Certainly when it comes to coverage of workers in the omicron wave and in future waves, this isn't necessarily the federal government's fault but there is this ongoing problem of paid sick leave, particularly for low-income workers. This is not just generally provincial policy. The federal benefit, the CRSB, has been a failure, frankly, because the take-up rates have been so low. That wasn't really the best approach. The best approach is to have this legislated provincially. I think the federal government could certainly do more to push for these types of sickness benefits being incorporated within provincial labour law, such that low-income workers have access to them, whether they have COVID-19 or any other illness.
Certainly when it comes to the coverage of self-employed workers, what's interesting is that the best coverage they had was at the very start of the pandemic, and the coverage has gotten progressively worse over the course of 2020 and 2021. The sequence of events started with the CERB, which was very easy to access for both people who were eligible for EI and those who weren't—who were self-employed but weren't eligible for EI. Those benefits were capped under the CRB and limited to $300 a week. Those ended at the end of October and then we saw the creation of the lockdown benefit, which seemed like it wasn't a real benefit until lockdowns happened again and then all of a sudden we had to put the websites together. It seems like the federal government wasn't prepared.

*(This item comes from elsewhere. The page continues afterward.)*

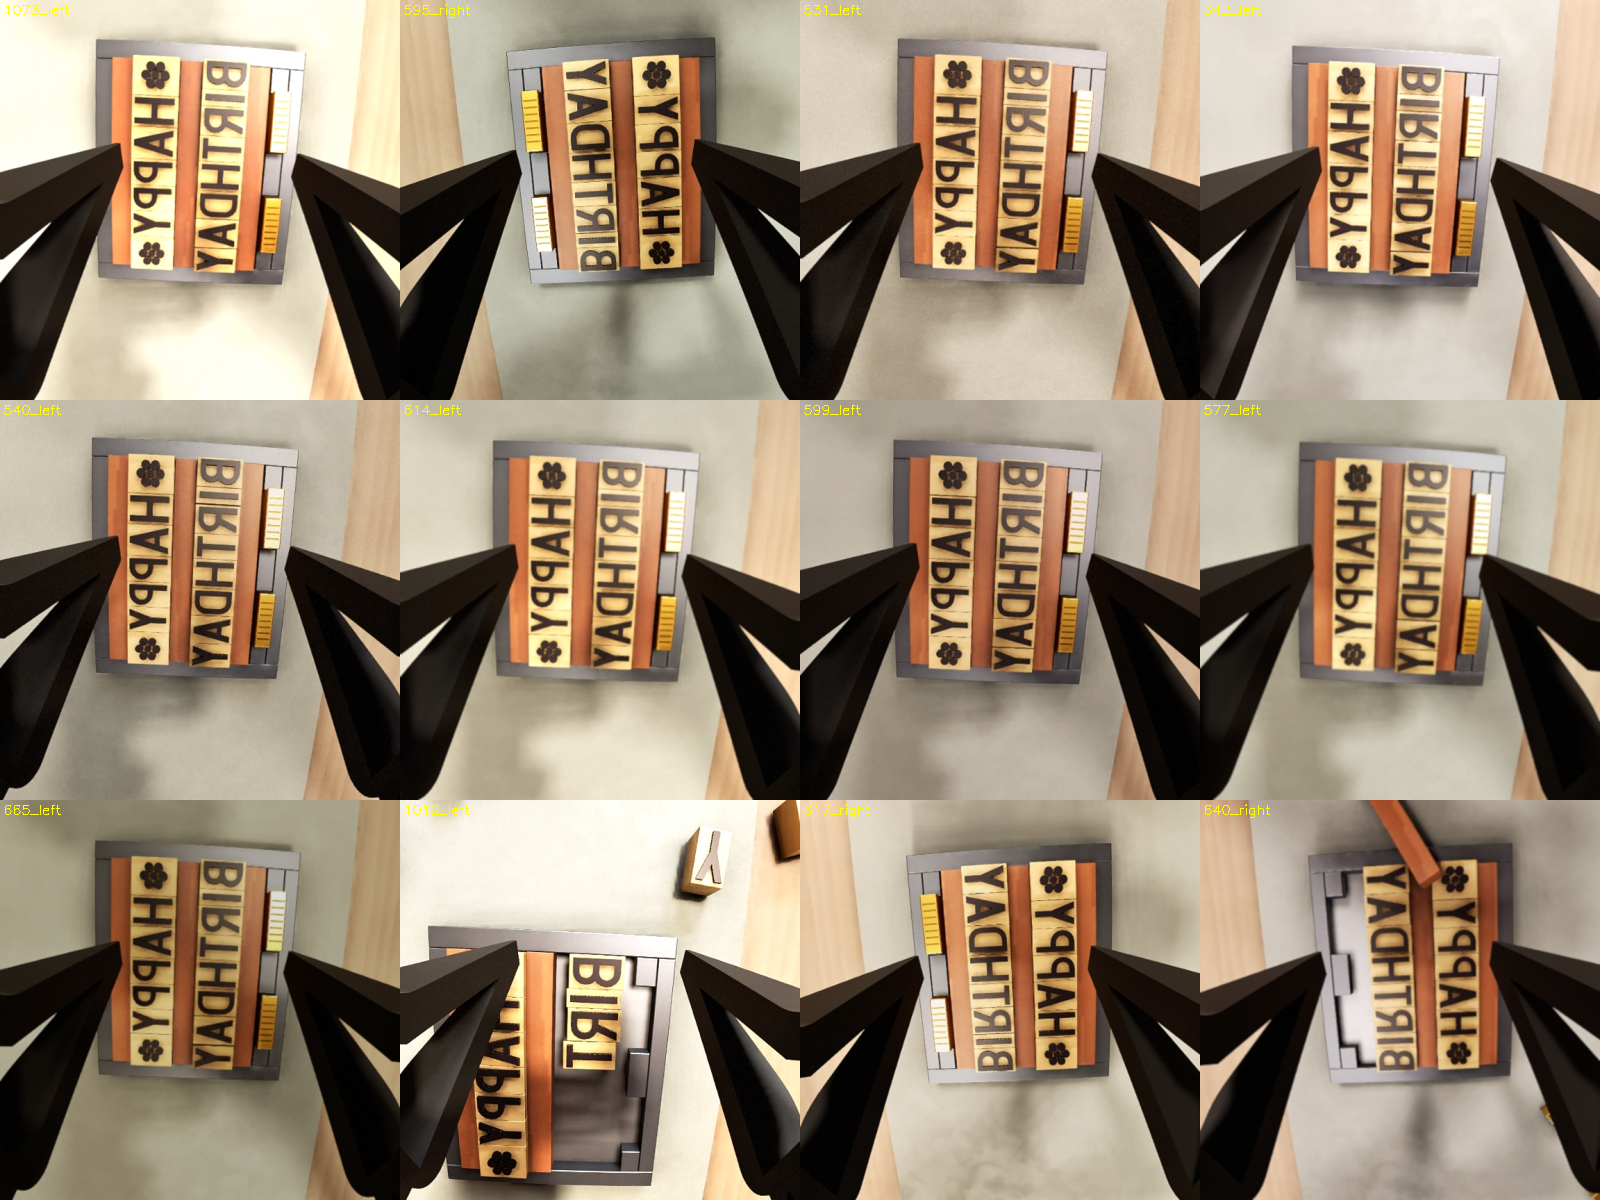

This is a benefit that is and will be accessed by self-employed people who don't have eligibility under the EI system. There does appear to be a commitment to include self-employed workers within the EI system by January, essentially by this time next year. I look forward to those details. I know those consultations are ongoing. That certainly was one of the big lessons of COVID-19, the lack of coverage for self-employed workers. Many of them are part of the gig economy, and part of the problem is just straight misclassification, a problem that could be rapidly addressed by the federal government, which is to say that workers who look like they're self-employed but who really don't have choice in what they're taking—I think of an Uber driver—be correctly classified as employees and that the employer contributes to the EI fund. That would be something that could be rapidly addressed.
There are certainly employees who are legitimately self-employed and are not presently covered by EI. Hopefully changes in the EI system that we'll see over the course of this year will help to address that.